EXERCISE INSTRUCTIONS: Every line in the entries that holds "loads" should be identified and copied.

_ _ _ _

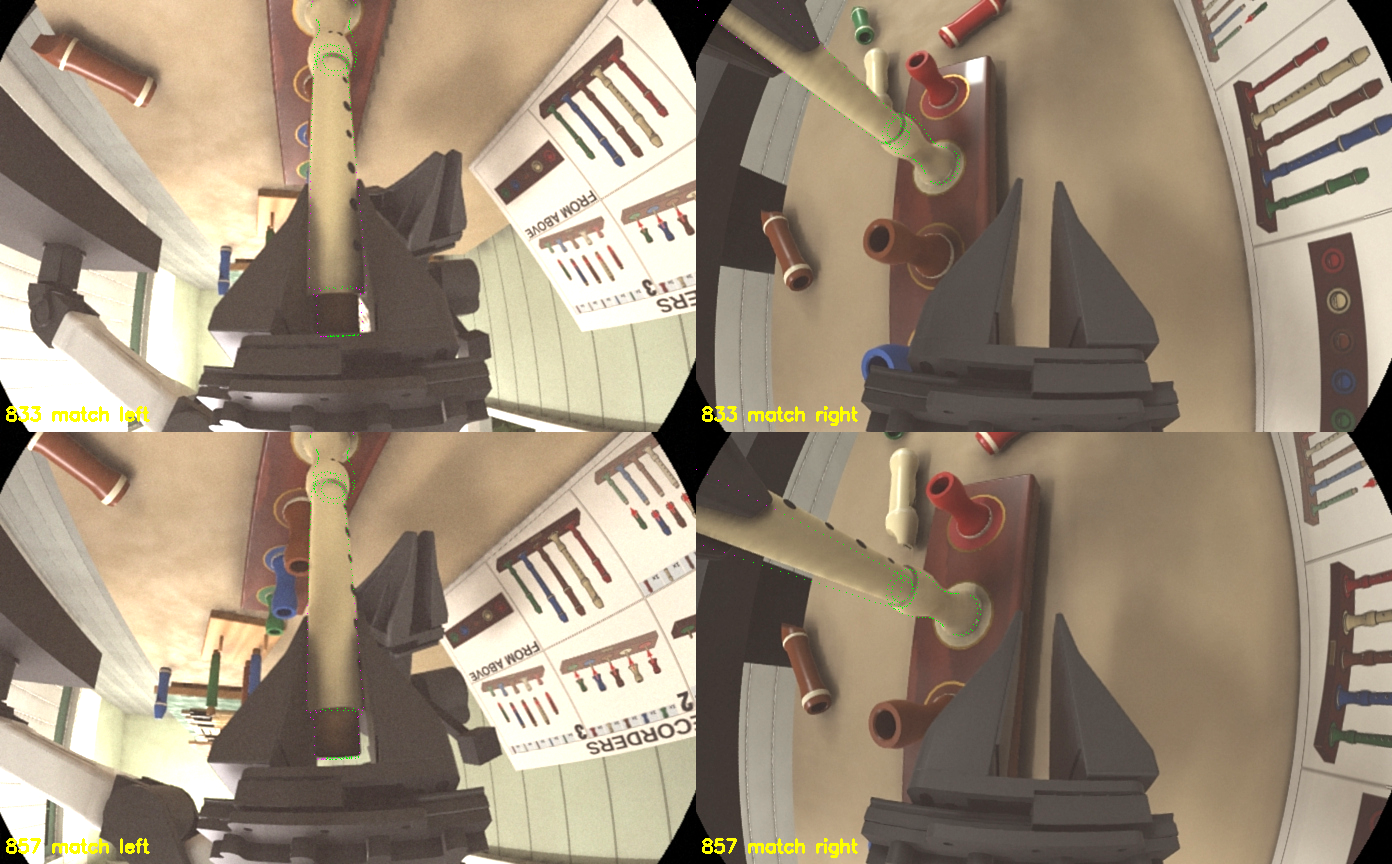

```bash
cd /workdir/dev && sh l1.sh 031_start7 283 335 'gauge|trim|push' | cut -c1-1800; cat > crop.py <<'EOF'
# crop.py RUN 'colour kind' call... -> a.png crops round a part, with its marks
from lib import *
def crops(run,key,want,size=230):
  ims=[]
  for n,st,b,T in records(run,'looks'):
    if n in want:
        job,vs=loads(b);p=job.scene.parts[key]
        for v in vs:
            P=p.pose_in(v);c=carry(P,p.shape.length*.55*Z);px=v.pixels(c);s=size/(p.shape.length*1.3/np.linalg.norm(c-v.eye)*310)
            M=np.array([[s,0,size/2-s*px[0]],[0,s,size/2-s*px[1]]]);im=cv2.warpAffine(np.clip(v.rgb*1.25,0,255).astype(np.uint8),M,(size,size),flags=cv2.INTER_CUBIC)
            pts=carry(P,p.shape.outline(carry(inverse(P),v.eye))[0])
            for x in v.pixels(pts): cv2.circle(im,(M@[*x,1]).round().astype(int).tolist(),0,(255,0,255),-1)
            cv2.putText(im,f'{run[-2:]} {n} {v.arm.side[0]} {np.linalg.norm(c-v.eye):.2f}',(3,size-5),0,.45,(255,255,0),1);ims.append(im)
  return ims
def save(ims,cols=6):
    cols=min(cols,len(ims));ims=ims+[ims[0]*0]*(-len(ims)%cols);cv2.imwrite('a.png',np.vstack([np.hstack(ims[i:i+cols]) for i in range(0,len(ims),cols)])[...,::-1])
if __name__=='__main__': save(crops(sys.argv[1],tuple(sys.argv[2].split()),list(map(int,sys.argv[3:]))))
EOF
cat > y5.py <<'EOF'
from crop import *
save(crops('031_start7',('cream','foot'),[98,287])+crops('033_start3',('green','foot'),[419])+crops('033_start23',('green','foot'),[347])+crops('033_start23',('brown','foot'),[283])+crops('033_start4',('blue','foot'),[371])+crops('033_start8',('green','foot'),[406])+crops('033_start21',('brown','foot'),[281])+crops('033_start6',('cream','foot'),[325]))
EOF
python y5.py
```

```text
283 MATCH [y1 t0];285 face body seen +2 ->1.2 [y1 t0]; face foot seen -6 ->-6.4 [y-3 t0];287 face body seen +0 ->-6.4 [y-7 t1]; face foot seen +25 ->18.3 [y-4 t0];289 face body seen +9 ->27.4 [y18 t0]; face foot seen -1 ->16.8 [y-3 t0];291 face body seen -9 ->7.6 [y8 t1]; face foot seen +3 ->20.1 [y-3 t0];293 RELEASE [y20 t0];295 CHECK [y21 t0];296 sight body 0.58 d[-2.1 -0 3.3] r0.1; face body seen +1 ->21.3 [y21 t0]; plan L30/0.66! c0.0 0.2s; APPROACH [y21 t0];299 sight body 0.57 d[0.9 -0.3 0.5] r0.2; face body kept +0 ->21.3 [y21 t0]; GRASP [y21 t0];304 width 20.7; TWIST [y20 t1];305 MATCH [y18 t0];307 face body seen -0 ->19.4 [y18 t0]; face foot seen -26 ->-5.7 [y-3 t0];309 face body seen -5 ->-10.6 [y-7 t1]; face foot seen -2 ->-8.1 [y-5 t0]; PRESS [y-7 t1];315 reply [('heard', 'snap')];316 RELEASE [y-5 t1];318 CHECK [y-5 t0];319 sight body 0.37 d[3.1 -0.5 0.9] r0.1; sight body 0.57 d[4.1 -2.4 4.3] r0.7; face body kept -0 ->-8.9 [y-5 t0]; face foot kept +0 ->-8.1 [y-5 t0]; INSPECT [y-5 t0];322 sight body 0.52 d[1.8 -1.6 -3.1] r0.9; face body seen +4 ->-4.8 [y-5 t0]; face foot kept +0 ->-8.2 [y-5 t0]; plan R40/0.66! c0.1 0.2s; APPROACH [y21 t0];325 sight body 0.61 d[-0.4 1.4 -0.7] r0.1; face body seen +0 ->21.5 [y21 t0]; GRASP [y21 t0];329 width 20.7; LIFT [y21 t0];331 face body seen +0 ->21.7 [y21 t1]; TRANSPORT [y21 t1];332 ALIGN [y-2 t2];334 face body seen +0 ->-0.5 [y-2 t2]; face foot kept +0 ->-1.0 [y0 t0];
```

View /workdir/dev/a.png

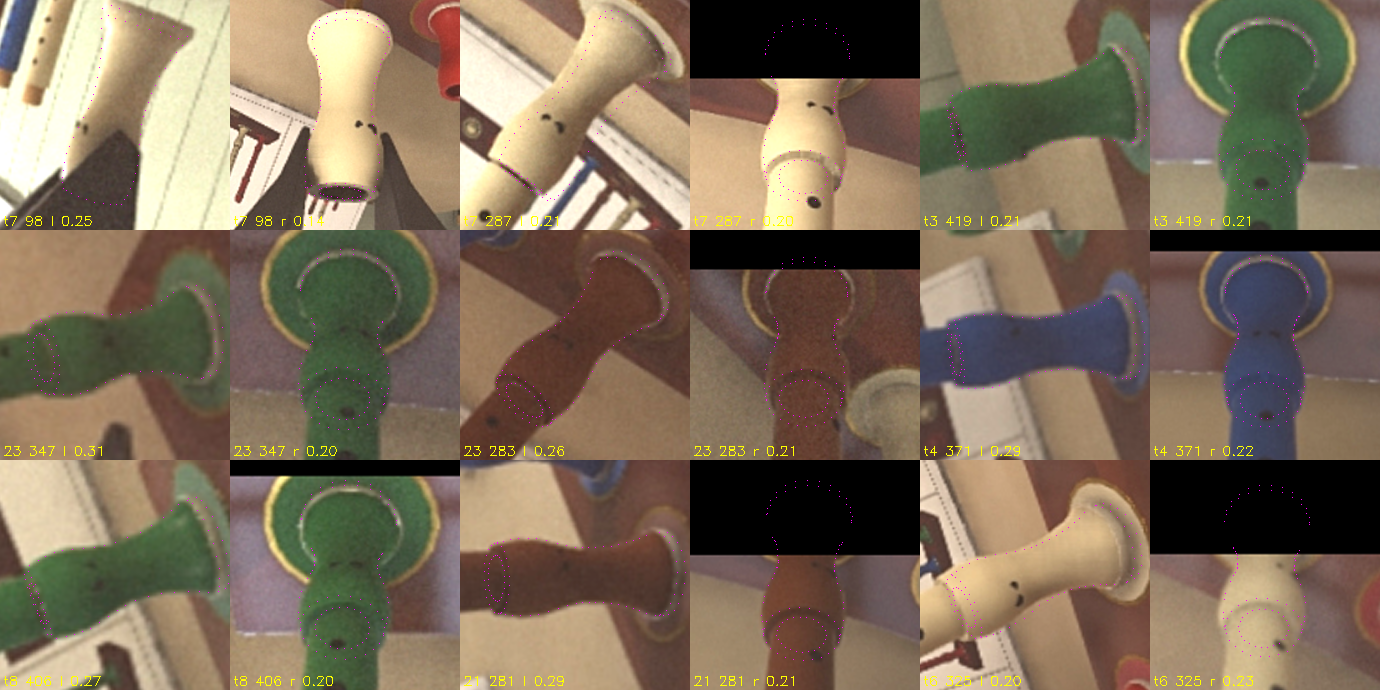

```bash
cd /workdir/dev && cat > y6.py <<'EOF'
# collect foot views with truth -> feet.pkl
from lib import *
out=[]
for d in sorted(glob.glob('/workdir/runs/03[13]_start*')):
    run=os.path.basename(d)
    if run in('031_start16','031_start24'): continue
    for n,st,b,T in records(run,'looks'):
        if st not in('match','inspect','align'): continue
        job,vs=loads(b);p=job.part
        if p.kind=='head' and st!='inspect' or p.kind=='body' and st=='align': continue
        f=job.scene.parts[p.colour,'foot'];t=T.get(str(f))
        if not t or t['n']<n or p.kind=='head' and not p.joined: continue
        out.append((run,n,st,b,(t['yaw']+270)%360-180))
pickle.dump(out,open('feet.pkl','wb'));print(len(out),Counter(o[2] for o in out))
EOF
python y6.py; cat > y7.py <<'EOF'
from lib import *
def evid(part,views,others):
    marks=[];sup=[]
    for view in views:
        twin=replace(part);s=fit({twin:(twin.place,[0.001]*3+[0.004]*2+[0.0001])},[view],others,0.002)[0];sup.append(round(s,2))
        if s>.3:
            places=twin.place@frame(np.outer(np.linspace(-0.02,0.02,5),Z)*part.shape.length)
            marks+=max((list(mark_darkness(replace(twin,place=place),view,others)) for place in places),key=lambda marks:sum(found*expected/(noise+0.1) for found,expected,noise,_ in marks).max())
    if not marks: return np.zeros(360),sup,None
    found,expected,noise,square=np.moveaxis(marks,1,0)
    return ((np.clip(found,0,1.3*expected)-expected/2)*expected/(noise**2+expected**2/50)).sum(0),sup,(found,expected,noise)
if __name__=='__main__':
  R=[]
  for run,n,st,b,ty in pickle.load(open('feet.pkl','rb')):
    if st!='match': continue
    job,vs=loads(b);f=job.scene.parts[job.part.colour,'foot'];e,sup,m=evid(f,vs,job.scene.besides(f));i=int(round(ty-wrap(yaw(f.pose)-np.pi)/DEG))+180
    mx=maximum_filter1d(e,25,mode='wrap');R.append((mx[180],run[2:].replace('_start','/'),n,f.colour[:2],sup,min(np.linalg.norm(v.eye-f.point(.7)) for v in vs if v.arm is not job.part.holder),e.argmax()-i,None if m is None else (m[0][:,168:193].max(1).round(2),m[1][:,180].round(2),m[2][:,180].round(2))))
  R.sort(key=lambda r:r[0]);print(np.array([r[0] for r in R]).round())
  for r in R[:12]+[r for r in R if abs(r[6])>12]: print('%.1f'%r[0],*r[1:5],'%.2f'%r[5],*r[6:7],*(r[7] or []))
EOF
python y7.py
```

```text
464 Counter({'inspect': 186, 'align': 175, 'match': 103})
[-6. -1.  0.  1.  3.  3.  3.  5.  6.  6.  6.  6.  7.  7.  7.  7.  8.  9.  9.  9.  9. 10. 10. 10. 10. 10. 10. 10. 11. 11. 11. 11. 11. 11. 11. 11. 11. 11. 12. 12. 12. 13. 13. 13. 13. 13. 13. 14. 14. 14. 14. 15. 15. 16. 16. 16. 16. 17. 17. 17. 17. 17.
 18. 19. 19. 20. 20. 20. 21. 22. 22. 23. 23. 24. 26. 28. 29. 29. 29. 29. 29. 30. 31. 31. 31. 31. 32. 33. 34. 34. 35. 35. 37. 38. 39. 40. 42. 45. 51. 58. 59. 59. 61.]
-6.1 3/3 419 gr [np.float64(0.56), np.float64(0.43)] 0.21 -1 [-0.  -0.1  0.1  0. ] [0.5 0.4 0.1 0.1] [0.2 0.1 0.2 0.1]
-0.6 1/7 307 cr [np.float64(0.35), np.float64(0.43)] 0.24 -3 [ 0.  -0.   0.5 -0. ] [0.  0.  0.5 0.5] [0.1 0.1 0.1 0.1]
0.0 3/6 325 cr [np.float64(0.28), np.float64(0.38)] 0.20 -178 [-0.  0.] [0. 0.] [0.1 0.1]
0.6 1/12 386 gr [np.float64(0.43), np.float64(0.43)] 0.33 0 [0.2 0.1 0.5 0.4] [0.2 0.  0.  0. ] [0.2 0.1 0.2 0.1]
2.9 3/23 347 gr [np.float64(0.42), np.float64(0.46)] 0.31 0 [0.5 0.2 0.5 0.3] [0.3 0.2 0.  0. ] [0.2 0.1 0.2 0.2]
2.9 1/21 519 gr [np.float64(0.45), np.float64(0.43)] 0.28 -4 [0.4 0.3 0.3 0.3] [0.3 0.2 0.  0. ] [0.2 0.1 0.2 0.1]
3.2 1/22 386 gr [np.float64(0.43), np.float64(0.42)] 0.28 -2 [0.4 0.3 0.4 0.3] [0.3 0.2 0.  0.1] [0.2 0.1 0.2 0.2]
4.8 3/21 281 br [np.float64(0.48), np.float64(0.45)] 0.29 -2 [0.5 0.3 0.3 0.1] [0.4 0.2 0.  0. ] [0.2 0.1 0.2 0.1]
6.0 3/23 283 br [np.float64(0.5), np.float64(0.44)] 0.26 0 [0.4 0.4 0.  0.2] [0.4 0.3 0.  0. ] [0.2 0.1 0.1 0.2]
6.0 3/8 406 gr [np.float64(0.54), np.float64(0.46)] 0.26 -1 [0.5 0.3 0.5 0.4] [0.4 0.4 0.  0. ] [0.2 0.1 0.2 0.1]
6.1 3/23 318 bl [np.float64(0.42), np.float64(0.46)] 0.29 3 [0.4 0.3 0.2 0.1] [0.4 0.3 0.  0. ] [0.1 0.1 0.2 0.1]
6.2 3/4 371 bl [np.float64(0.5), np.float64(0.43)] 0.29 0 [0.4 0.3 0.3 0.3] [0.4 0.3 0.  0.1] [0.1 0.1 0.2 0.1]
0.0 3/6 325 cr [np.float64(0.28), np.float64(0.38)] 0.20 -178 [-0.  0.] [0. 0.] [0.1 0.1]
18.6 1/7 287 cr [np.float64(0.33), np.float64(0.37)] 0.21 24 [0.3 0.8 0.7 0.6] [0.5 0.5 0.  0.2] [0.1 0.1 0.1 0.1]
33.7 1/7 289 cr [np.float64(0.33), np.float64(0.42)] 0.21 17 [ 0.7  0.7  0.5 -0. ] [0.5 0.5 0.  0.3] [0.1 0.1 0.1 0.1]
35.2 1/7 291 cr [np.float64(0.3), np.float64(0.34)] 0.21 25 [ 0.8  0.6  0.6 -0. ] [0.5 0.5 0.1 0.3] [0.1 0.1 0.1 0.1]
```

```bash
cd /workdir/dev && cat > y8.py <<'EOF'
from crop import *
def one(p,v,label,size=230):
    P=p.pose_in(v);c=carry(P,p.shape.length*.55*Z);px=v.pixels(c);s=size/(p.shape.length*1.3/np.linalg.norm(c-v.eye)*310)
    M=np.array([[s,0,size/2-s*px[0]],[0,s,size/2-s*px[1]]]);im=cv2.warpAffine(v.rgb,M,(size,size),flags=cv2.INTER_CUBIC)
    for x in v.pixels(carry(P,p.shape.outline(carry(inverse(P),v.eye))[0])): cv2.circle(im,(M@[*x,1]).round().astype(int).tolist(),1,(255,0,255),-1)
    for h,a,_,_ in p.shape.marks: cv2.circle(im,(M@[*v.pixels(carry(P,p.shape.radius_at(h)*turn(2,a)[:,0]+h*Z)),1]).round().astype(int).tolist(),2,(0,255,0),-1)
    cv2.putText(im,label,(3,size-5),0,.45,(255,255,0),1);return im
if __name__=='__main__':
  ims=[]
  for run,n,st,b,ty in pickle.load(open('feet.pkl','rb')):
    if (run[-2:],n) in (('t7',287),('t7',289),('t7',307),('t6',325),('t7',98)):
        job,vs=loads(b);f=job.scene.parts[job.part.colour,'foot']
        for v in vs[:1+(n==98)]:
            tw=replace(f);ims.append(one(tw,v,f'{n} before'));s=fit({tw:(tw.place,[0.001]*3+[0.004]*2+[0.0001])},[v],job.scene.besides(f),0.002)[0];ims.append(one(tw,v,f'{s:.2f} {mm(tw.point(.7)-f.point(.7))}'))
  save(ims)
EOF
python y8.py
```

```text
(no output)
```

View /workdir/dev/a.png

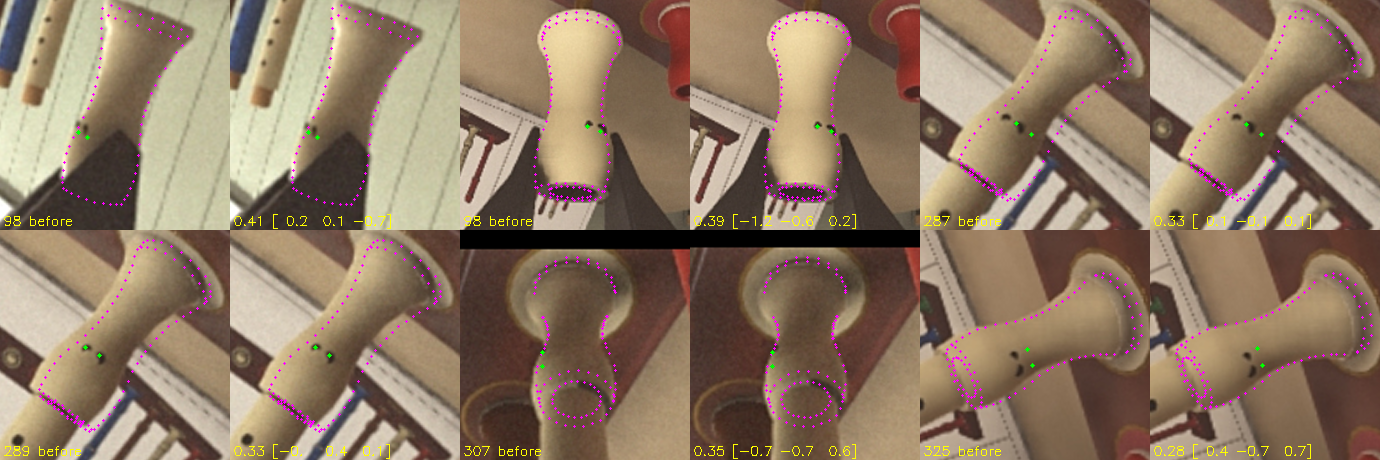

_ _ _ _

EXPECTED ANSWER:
        job,vs=loads(b);p=job.scene.parts[key]
        job,vs=loads(b);p=job.part
    job,vs=loads(b);f=job.scene.parts[job.part.colour,'foot'];e,sup,m=evid(f,vs,job.scene.besides(f));i=int(round(ty-wrap(yaw(f.pose)-np.pi)/DEG))+180
        job,vs=loads(b);f=job.scene.parts[job.part.colour,'foot']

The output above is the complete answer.